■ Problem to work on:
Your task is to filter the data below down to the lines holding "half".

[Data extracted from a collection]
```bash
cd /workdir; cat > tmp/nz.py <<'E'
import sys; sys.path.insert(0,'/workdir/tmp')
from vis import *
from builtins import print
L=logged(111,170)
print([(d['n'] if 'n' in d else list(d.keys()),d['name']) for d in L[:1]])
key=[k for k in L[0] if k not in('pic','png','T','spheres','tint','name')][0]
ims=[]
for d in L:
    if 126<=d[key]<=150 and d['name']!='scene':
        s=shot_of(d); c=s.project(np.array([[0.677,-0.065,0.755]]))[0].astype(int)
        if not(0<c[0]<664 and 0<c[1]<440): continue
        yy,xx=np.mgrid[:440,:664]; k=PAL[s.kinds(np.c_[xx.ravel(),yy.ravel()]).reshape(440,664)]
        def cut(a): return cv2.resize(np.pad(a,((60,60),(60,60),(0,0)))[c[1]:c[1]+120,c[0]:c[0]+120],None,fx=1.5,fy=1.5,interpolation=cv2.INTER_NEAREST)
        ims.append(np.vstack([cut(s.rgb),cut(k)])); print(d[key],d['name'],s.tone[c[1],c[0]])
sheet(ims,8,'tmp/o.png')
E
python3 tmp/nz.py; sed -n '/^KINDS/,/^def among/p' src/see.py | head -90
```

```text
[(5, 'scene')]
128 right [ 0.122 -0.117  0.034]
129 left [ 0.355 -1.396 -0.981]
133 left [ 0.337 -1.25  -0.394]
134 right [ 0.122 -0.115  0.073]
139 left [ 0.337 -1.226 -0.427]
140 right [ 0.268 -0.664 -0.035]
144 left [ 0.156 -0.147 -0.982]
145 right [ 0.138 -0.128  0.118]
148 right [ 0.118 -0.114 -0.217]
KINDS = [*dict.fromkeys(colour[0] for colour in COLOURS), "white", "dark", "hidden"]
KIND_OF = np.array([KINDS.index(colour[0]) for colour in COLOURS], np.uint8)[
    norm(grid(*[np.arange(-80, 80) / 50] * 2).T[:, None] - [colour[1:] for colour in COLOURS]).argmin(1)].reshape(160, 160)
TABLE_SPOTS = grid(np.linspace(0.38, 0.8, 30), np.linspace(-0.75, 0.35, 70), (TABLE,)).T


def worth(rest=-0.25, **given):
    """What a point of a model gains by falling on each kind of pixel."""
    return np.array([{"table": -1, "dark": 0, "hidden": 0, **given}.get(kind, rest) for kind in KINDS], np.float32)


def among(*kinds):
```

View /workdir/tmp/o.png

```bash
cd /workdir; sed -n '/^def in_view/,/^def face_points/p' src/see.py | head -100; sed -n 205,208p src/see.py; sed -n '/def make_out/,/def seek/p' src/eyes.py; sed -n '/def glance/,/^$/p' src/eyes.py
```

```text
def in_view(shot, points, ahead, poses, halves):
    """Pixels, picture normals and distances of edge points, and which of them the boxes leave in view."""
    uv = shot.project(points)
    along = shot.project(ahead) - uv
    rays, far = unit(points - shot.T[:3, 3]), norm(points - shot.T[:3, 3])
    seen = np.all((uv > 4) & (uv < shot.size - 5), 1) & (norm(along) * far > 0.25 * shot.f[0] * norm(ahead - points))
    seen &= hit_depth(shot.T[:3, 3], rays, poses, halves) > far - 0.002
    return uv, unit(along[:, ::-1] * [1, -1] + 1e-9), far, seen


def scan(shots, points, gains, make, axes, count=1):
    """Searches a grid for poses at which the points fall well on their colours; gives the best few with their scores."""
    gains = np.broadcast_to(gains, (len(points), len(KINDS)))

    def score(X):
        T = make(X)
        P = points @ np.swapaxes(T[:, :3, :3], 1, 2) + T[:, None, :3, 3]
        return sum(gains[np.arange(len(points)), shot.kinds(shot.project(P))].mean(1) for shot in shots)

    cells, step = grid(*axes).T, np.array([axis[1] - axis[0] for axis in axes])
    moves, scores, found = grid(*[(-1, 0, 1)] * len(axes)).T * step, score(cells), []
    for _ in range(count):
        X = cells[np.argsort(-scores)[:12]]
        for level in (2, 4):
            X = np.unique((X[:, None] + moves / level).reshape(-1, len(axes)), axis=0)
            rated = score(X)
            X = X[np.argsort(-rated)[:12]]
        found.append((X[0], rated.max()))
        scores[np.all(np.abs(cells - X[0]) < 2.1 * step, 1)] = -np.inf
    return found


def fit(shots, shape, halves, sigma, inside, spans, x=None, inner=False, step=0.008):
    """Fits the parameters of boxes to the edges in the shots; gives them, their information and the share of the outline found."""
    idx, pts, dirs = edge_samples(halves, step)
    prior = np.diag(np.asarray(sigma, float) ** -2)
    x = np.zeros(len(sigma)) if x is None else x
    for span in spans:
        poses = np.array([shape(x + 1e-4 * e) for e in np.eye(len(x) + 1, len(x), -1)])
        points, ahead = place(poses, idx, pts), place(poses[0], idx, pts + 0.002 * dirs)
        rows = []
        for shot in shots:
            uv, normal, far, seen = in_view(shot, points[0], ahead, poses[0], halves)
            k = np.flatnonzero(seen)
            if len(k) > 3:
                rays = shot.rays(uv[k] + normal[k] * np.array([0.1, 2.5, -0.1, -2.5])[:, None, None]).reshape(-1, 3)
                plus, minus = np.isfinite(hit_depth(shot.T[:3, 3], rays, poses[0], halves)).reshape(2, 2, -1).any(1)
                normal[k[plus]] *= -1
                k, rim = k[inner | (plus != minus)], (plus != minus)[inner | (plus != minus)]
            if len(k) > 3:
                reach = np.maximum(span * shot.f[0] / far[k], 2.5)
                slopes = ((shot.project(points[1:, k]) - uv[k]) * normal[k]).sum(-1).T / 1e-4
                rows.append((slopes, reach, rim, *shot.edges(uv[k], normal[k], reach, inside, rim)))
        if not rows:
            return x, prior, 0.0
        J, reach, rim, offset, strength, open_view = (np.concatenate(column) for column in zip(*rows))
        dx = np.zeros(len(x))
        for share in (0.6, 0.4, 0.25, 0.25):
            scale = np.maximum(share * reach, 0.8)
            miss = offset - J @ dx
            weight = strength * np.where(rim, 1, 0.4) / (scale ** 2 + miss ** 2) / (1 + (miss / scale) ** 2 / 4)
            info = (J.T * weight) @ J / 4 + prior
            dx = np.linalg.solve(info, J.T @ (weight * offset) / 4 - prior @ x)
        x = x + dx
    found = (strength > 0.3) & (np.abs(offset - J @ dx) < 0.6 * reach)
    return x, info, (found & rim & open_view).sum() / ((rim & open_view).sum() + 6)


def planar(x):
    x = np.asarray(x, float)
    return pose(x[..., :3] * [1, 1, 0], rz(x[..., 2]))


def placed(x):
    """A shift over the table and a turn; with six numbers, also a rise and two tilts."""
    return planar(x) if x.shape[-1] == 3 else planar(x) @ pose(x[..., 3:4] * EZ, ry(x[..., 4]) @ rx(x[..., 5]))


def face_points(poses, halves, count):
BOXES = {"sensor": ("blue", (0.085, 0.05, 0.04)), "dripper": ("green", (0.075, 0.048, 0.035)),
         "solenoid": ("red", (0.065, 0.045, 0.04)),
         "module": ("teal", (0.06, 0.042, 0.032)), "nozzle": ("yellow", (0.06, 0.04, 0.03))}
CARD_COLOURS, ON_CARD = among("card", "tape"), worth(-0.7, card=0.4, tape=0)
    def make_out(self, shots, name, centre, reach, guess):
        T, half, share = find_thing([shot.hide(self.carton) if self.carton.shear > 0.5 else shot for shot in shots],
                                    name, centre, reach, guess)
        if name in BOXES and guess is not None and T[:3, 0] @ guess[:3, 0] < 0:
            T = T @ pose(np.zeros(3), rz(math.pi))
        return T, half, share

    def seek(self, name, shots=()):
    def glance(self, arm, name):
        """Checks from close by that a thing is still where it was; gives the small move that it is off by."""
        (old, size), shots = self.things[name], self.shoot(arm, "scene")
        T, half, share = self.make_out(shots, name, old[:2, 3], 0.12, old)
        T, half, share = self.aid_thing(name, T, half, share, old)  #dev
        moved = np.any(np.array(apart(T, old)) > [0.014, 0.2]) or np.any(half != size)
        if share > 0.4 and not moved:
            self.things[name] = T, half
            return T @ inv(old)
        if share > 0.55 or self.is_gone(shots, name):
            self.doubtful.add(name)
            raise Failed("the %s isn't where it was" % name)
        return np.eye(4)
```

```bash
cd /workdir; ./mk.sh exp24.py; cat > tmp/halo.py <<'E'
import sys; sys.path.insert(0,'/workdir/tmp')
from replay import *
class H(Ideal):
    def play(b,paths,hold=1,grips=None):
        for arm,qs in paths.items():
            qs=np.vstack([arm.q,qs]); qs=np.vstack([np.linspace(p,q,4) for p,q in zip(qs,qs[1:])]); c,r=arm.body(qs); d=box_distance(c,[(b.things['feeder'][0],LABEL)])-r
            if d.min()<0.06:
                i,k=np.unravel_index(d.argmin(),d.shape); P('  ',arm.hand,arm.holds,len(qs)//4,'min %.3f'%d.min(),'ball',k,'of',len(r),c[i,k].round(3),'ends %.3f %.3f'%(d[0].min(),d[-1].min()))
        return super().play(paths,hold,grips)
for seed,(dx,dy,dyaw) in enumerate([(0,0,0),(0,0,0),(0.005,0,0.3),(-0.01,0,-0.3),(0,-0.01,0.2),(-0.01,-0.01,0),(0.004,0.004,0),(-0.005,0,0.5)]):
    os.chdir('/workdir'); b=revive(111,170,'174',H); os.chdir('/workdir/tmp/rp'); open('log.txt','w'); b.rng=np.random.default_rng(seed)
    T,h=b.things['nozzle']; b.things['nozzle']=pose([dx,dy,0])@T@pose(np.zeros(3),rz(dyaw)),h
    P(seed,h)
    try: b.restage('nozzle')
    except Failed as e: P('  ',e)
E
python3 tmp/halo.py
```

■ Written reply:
        T, half, share = find_thing([shot.hide(self.carton) if self.carton.shear > 0.5 else shot for shot in shots],
        return T, half, share
        T, half, share = self.make_out(shots, name, old[:2, 3], 0.12, old)
        T, half, share = self.aid_thing(name, T, half, share, old)  #dev
        moved = np.any(np.array(apart(T, old)) > [0.014, 0.2]) or np.any(half != size)
            self.things[name] = T, half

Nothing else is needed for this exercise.